Strona 1 z 1

Fairey Firefly F.I, Special Hobby, 1/48

PostNapisane: niedziela, 18 grudnia 2016, 23:30
przez posejdon
Jeśli powiedziało się Fulmar to trzeba powiedzieć Firefly. Model w zasadzie z pudła choć wymaga zrobienia kilku rzeczy samodzielnie (wylot z chłodnicy). Pod pewnymi względami fajniejszy niż Fulmar. Wnętrze na przykład. Natomiast jakość powierzchni pozostawia wiele do życzenia.
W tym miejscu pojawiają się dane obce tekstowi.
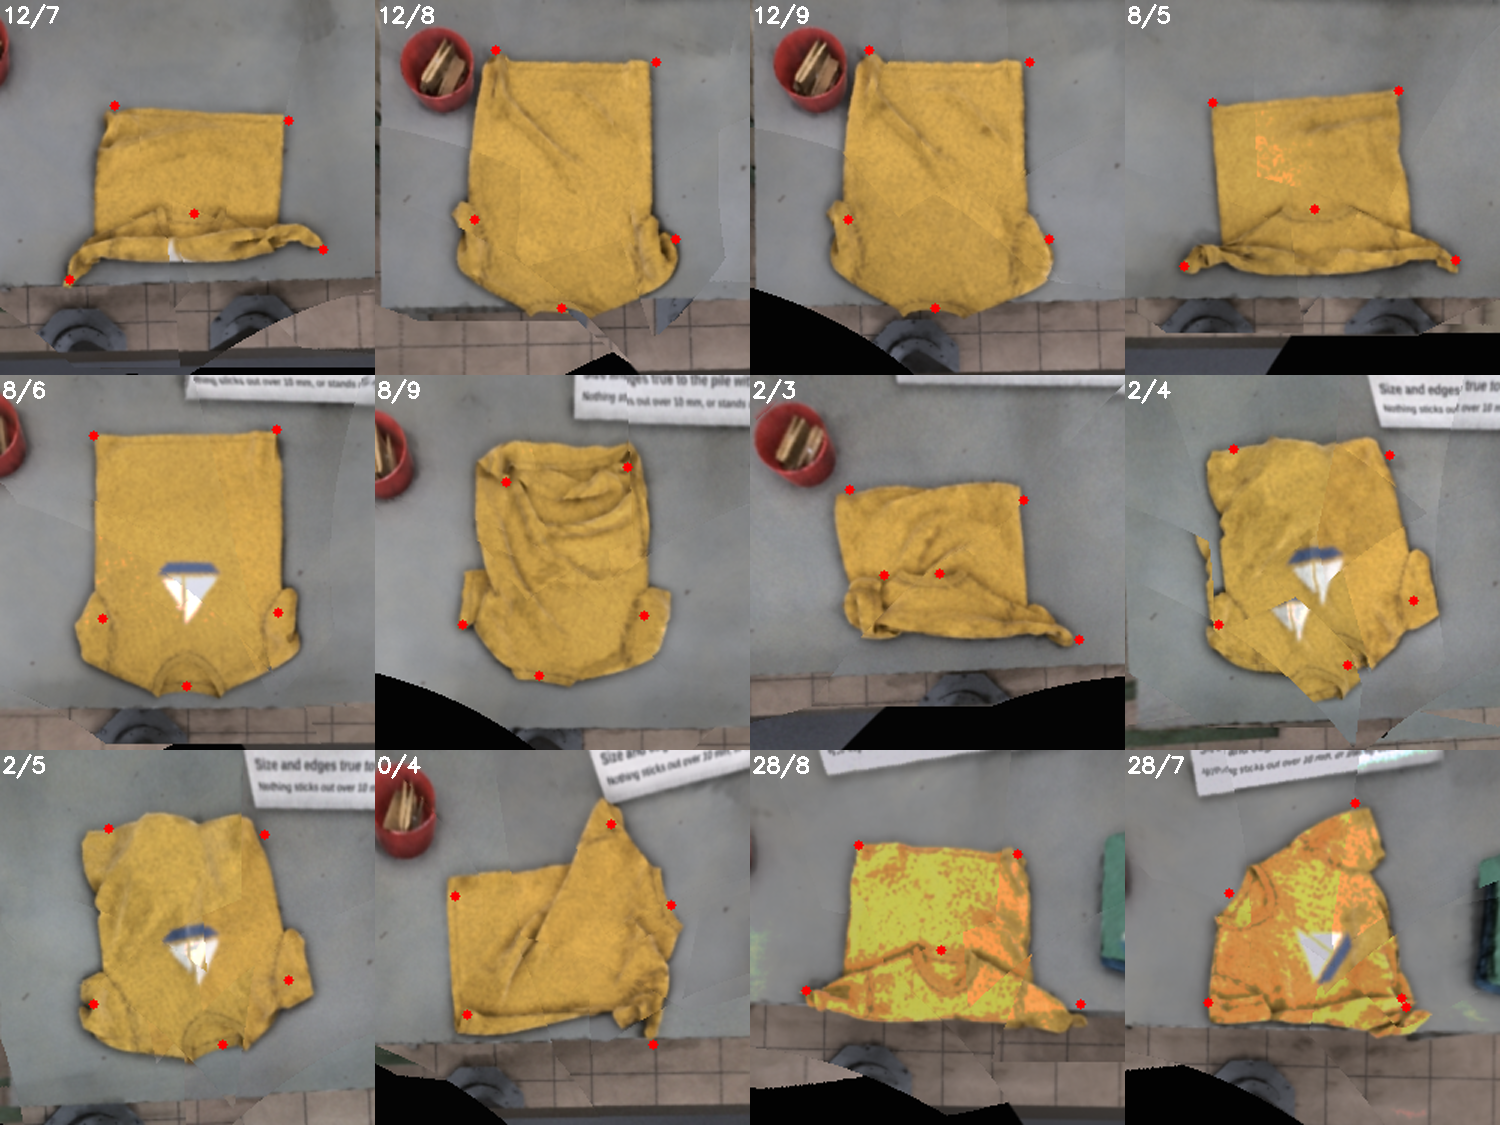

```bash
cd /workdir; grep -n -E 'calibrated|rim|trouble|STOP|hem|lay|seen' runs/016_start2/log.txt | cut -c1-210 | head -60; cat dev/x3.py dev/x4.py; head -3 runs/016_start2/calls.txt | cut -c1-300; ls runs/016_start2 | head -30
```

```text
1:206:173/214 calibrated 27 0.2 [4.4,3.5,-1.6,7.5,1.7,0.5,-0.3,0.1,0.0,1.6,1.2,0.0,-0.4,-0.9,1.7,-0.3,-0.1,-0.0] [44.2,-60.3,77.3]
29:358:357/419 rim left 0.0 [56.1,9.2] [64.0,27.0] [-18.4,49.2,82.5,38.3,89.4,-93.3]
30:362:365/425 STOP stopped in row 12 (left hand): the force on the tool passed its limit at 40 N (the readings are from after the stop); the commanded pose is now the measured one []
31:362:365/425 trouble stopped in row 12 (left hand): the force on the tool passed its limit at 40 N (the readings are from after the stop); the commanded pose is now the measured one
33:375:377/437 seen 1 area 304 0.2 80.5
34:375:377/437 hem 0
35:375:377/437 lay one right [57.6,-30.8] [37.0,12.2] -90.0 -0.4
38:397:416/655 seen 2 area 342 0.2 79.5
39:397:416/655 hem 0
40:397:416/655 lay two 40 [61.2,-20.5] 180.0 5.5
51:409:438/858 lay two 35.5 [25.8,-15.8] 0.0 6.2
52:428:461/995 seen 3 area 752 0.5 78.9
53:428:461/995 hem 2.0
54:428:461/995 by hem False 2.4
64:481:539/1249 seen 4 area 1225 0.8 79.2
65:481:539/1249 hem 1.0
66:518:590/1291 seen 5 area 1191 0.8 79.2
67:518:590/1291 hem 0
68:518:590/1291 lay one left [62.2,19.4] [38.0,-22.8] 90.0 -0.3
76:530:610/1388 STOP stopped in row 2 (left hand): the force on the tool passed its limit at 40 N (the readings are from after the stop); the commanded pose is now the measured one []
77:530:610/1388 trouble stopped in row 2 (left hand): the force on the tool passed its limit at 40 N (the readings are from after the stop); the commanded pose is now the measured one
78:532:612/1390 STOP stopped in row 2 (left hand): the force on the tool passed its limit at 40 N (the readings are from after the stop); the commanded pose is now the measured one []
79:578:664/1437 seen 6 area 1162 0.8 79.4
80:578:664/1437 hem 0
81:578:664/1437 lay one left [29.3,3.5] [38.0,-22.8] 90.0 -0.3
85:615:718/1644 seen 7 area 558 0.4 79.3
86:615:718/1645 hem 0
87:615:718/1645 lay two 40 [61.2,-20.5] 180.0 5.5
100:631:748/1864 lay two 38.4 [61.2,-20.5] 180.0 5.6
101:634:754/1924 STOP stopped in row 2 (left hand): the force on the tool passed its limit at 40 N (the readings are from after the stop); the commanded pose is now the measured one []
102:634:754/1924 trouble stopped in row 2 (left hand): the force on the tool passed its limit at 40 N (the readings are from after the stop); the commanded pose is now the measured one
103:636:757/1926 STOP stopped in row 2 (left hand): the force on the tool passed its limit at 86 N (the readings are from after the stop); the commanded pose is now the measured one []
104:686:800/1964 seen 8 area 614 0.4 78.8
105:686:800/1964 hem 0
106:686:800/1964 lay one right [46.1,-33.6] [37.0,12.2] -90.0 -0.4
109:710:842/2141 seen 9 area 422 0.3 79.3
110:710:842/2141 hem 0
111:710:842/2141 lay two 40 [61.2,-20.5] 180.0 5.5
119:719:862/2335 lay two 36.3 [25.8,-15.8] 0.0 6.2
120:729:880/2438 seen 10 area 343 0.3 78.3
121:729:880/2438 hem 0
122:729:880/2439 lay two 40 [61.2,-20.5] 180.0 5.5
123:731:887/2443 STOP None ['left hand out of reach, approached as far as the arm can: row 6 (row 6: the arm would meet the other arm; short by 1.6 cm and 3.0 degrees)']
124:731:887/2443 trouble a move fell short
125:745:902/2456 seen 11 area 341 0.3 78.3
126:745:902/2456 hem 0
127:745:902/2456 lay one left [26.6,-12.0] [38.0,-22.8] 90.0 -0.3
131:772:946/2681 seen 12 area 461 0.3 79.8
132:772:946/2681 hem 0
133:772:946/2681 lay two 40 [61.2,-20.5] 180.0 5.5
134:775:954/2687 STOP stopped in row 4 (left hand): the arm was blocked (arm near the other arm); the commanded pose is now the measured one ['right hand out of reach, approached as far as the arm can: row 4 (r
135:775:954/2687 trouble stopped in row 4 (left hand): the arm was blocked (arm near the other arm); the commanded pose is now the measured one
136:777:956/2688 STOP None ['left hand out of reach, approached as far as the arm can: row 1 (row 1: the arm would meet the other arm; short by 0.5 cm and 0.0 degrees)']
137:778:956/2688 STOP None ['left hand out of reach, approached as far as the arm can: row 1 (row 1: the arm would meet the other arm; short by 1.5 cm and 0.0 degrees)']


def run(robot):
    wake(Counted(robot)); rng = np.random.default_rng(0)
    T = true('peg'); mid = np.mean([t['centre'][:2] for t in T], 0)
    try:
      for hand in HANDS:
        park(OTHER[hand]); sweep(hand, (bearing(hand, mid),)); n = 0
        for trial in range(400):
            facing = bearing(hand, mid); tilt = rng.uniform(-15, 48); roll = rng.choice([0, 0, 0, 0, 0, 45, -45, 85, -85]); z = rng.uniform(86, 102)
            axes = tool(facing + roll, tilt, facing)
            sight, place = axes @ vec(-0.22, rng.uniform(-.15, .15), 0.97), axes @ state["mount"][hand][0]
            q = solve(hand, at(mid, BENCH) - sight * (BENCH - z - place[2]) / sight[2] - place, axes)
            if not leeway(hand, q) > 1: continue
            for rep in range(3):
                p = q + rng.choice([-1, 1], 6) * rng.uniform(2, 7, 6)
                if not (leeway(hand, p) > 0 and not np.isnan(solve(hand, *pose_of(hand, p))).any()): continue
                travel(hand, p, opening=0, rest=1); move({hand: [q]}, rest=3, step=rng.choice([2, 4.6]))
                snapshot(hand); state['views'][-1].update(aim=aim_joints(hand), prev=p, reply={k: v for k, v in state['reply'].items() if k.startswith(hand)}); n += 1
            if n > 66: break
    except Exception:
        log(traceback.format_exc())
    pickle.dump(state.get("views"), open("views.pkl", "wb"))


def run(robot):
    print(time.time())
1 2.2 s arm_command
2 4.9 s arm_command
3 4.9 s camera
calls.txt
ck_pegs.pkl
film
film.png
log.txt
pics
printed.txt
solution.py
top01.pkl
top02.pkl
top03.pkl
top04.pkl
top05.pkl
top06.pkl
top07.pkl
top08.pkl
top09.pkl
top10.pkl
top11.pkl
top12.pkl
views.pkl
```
Linie w zasadzie trzeba ryć od nowa. Te, które oddzielają powierzchnie sterowe również. Pierwszy raz miałem też do czynienia z połówkami kadłuba o różnej długości. Dotąd myślałem, że to tylko plotki. Powierzchnie łączenia tych elementów należy ponadto zeszlifować przed sklejeniem o jakieś pół milimetra z każdej strony bo jak nie to będzie problem ze spasowaniem wnętrza, oszklenia i kołpaka. Ja niestety za późno się zorientowałem ale dzięki temu nie musiałem szpachlować połaczenia skrzydło-kadłub.
No ale ogólnie jak już stanie na własnych kołach to wygląda niczego sobie i nawet przypomina oryginał.

Obrazek
Obrazek
Obrazek
Obrazek
Obrazek
Obrazek
Obrazek
Obrazek

Re: Fairey Firefly F.I, Special Hobby, 1/48

PostNapisane: poniedziałek, 19 grudnia 2016, 11:50
przez Michal J Swiniarski
Czesc,

bardzo ladny model! Gratulacje.
Okopcenia z aero? Jaki kolor, jakie rozcienczenie itp?
Co to za specyfik na brudy pod spodem? Oleje pedzlem?

pozdro,
Michal

Re: Fairey Firefly F.I, Special Hobby, 1/48

PostNapisane: poniedziałek, 19 grudnia 2016, 13:53
przez posejdon
Kopeć malowany takim brudnym rozcieńczalnikiem kilkoma warstwami. Kolor czarny ale warto dać trochę popielatego czy brązowego. Najpierw na etapie preszejdingu i później po położeniu koloru. Słabo wyszło.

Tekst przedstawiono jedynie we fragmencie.